可最后,师易海还是应下了,并如约除去陆铎公,这不是因为其它,正因为这人胸中终有一腔难凉热血。

而这是侠。

“你的母亲同样如此。”

十四年前,谢非言去圣火宫求医。那时候他身体破败,命如浮萍,手上没有半分筹码,所求的却是圣火宫秘传心法。虽然最后谢非言巧舌如簧,成功与圣火宫宫主立下赌约,并且圣火宫宫主也说这只是一场公平交易,但谢非言知道,圣火宫宫主并不一定非要与他交易。

只是因为她心中有大爱,这才给了他这个交易的机会。

而这是义。

“所以我定然会助你。
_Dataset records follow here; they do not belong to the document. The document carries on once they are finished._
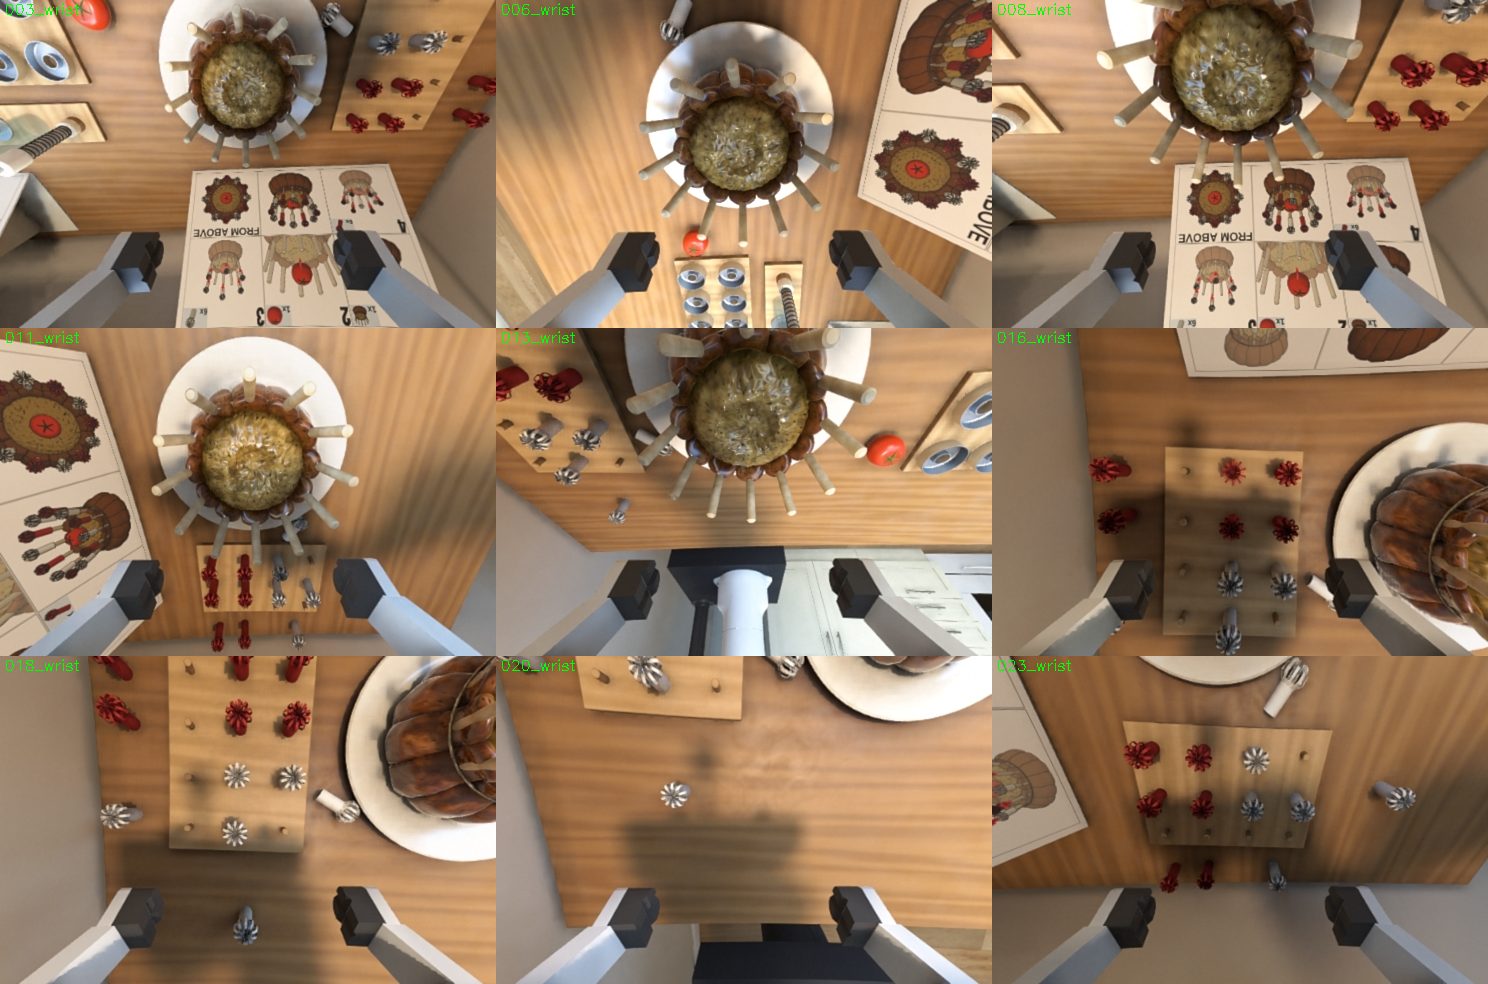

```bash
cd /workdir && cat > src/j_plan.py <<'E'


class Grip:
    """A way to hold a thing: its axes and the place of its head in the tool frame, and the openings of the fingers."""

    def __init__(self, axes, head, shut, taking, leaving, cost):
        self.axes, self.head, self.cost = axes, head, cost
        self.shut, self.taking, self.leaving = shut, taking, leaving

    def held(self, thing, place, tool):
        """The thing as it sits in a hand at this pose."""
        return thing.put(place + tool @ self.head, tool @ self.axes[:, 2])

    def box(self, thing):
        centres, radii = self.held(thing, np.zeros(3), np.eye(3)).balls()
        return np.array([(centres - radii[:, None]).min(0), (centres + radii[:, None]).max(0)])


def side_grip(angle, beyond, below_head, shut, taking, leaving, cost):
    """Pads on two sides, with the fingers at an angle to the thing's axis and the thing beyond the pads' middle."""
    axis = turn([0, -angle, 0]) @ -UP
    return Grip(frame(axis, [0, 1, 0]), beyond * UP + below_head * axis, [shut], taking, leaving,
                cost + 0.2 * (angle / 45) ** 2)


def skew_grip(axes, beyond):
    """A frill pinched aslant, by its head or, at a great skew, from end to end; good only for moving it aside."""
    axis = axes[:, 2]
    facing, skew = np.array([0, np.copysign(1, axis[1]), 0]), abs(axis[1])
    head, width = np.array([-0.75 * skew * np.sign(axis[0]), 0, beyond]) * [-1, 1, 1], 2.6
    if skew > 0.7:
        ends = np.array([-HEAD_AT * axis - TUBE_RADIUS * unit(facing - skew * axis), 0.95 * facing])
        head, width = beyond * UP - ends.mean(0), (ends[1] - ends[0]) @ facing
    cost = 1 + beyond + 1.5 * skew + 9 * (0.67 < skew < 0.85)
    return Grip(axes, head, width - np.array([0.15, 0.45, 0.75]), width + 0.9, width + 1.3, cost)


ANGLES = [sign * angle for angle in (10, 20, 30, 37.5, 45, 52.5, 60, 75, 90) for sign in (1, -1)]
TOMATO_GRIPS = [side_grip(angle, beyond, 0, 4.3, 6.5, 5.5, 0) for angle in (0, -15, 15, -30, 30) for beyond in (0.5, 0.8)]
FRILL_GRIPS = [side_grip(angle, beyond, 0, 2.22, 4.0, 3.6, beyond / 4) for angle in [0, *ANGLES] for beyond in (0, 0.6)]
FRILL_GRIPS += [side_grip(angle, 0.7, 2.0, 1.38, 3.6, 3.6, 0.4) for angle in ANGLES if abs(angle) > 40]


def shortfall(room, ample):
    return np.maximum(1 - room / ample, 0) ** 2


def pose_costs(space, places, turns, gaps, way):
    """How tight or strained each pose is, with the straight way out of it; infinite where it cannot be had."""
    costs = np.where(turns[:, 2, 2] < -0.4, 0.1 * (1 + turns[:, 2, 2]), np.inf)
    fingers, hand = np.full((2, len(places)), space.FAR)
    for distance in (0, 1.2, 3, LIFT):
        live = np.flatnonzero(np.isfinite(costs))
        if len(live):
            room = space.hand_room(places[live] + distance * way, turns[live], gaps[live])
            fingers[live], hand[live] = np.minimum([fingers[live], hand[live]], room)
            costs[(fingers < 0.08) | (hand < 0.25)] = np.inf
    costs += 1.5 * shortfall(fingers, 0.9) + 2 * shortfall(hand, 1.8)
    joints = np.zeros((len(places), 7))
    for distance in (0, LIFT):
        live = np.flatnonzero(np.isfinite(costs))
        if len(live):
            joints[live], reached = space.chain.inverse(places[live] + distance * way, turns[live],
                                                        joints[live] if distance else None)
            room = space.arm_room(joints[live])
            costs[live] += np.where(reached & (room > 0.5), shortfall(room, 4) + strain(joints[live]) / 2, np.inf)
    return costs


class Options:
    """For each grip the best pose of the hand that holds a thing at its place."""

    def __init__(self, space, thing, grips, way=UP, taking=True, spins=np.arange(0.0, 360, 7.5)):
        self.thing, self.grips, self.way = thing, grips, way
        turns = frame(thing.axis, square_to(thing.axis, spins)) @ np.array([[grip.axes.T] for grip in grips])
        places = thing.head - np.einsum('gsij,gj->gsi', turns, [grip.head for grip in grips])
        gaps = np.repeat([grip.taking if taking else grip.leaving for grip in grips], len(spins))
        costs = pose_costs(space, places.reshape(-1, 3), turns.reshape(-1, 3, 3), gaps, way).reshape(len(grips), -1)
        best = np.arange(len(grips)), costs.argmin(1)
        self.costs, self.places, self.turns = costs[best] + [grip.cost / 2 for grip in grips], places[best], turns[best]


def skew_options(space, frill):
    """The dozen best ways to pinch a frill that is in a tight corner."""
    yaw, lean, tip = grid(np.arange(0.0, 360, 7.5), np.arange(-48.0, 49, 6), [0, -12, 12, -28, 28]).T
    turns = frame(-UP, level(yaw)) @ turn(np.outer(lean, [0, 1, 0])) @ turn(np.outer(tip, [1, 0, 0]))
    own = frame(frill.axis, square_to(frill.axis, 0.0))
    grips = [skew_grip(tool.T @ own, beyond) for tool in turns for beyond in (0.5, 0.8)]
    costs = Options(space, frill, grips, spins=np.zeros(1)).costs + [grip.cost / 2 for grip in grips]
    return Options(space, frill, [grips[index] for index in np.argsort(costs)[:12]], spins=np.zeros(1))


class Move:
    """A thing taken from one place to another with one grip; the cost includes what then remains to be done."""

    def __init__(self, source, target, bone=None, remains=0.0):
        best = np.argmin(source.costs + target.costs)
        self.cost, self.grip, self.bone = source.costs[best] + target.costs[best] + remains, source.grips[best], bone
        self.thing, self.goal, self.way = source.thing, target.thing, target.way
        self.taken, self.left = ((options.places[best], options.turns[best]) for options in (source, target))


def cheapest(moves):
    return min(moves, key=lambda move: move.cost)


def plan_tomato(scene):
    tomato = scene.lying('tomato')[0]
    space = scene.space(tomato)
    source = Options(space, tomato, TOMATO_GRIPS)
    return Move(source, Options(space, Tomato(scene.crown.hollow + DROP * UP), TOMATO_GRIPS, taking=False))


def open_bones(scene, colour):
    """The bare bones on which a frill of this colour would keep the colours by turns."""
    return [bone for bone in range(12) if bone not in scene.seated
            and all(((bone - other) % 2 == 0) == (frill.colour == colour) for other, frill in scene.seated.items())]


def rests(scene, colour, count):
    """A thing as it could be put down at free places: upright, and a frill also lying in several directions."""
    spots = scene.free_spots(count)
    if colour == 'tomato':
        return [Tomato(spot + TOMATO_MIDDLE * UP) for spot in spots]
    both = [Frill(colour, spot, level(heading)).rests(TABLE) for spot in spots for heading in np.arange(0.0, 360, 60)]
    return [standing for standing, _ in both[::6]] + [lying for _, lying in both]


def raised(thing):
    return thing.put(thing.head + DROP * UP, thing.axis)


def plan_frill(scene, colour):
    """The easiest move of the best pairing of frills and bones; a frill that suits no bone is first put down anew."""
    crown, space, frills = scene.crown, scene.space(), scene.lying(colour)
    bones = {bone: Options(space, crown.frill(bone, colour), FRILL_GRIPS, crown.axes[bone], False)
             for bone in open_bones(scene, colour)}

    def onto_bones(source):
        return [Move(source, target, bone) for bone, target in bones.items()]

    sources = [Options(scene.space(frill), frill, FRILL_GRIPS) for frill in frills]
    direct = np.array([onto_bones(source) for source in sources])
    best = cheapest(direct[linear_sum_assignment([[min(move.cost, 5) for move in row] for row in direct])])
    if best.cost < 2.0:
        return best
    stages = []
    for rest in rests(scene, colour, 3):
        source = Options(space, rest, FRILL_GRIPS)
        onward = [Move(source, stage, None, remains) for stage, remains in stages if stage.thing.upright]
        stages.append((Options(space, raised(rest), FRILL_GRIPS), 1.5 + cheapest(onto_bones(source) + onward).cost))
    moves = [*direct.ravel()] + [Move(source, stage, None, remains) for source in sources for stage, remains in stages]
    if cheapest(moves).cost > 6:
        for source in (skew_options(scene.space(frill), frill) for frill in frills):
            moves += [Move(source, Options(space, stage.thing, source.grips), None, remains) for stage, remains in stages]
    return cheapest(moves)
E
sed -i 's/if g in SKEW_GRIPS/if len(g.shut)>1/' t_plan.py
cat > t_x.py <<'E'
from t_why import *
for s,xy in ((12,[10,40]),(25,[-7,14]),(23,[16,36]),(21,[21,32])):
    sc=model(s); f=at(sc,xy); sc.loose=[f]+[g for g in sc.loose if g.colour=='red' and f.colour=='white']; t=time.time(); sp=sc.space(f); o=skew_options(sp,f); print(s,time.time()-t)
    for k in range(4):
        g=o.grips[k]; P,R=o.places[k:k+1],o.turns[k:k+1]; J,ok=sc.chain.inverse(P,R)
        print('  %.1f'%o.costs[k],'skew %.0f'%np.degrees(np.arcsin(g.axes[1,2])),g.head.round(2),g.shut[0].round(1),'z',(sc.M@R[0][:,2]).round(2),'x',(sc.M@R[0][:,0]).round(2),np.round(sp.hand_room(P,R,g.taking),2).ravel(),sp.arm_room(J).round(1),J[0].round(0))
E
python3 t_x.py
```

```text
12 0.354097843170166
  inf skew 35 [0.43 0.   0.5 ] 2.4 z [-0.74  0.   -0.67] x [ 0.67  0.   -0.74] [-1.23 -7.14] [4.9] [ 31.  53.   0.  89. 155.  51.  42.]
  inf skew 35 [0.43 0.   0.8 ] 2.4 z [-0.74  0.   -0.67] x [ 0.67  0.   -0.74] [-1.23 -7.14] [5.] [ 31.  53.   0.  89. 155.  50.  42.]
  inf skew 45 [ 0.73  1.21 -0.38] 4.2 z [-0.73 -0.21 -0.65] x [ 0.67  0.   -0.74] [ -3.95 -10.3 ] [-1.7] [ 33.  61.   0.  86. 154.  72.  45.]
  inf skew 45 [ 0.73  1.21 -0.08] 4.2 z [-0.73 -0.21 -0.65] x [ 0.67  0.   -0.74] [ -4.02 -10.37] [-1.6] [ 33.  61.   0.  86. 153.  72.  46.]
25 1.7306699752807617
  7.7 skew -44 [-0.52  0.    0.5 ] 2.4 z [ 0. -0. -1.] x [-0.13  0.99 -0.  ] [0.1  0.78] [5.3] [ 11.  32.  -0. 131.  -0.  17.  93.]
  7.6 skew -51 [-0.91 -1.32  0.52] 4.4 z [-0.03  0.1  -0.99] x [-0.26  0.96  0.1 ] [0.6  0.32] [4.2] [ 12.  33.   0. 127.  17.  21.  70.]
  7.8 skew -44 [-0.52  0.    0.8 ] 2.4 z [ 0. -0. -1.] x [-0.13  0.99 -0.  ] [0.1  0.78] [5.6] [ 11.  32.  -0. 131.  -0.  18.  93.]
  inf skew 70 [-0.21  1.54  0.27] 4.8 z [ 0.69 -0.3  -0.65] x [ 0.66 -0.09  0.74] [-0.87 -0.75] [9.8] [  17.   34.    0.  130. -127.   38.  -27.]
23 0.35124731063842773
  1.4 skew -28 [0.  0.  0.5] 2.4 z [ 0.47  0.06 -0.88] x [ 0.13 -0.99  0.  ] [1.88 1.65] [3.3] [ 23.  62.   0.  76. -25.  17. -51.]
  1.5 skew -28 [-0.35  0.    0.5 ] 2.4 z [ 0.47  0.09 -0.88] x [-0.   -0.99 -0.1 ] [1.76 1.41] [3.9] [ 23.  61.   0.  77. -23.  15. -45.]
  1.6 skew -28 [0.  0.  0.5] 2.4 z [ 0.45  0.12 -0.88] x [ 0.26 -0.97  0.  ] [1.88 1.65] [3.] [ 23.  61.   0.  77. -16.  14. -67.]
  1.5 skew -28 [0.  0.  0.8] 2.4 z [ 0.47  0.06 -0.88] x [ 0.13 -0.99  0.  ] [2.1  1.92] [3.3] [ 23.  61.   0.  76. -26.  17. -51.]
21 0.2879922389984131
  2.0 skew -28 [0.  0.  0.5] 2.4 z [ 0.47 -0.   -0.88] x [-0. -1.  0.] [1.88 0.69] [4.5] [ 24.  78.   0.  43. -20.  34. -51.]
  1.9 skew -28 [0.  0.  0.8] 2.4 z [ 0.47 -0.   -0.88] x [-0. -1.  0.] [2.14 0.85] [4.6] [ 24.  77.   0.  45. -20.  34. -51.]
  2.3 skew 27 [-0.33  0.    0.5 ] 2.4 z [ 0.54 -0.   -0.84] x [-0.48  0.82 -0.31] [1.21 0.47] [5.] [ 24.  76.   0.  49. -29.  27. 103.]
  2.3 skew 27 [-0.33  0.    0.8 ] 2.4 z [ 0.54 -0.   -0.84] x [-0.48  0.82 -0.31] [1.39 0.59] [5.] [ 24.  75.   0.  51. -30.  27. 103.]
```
”

所以,对于这样两人的孩子,无论是出于侠也好,还是出于义也好,谢非言都有必须帮助她的理由。

梦观澜定定看他,眨去了眼中的泪光,而后关上门,将那圣火宫的光与一切温暖锁在房间中。

世界重归黑暗,但她却已不再惧怕黑暗。她像是一下子便长大了,变得沉稳,成熟,而唯一不变的,是她自年少时就绝不动摇的是非观与绝不后退的信念。

她干脆跪下,叩首,道:

“请师父教我。”

第96章 情不知所起

梦观澜最终决定抛下圣火宫少宫主的身份, 独自跟谢非言离开。

当谢非言问起原因时,她笑了笑,道:“既然连圣火宫都没了, 又何必耽误大家?我知道的, 大家更喜欢平静的生活,只不过圣火宫的仇不可不报,这才一直为我奔波忙碌……但我与她们不同。”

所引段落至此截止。